On the Control of the Stratosphere-Troposphere Dynamical Coupling by Finite-amplitude Rossby Waves

A diagnostic relationship between finite-amplitude wave activity and the associated adiabatic adjustments to the zonal flow is used to investigate the downward influence of stratospheric polar vortex weakening events. Unlike most previous theories based on the Eulerian zonal mean, a new formalism of wave activity density (negative pseudomomentum) that works for small and large-amplitude eddies has been applied. The net adjustment to the mean flow by eddies is quantified by calculated eddy-free reference state flow, which is constructed by zonalizing potential vorticity (PV) contours conservatively and by inverting the resultant PV gradient. The result suggests that the downward migration of wind anomalies from the stratosphere to the surface is largely explained by conservative dynamics due to direct (local) effect of eddy activity with nonnegligible contribution by nonconservative effects.

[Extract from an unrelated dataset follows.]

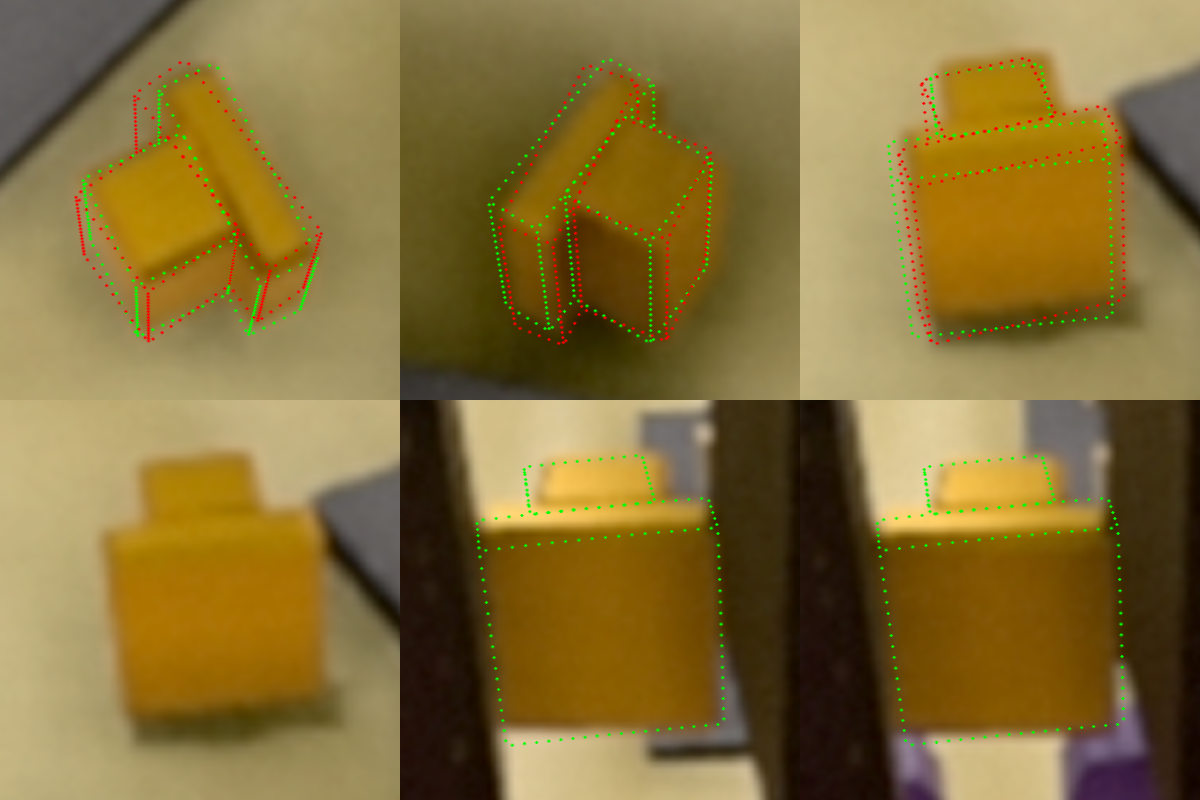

The net adiabatic adjustment to the mean flow is consistent with enhanced finite-amplitude wave activity during the events. After the onset of the events, the contribution by nonconservative effects that stem from eddy-induced mixing and non-adiabatic forcing become important and act to dampen the effect of advective eddy-mean flow interaction in the lower-to-upper stratosphere. It is also found that the assumed no-slip surface boundary condition for the reference state is more suitable to quantify the adiabatic adjustments by eddy to the zonal flow. The relative roles of finite-amplitude wave activity in the stratosphere and troposphere for the above-mentioned mechanism will also be discussed.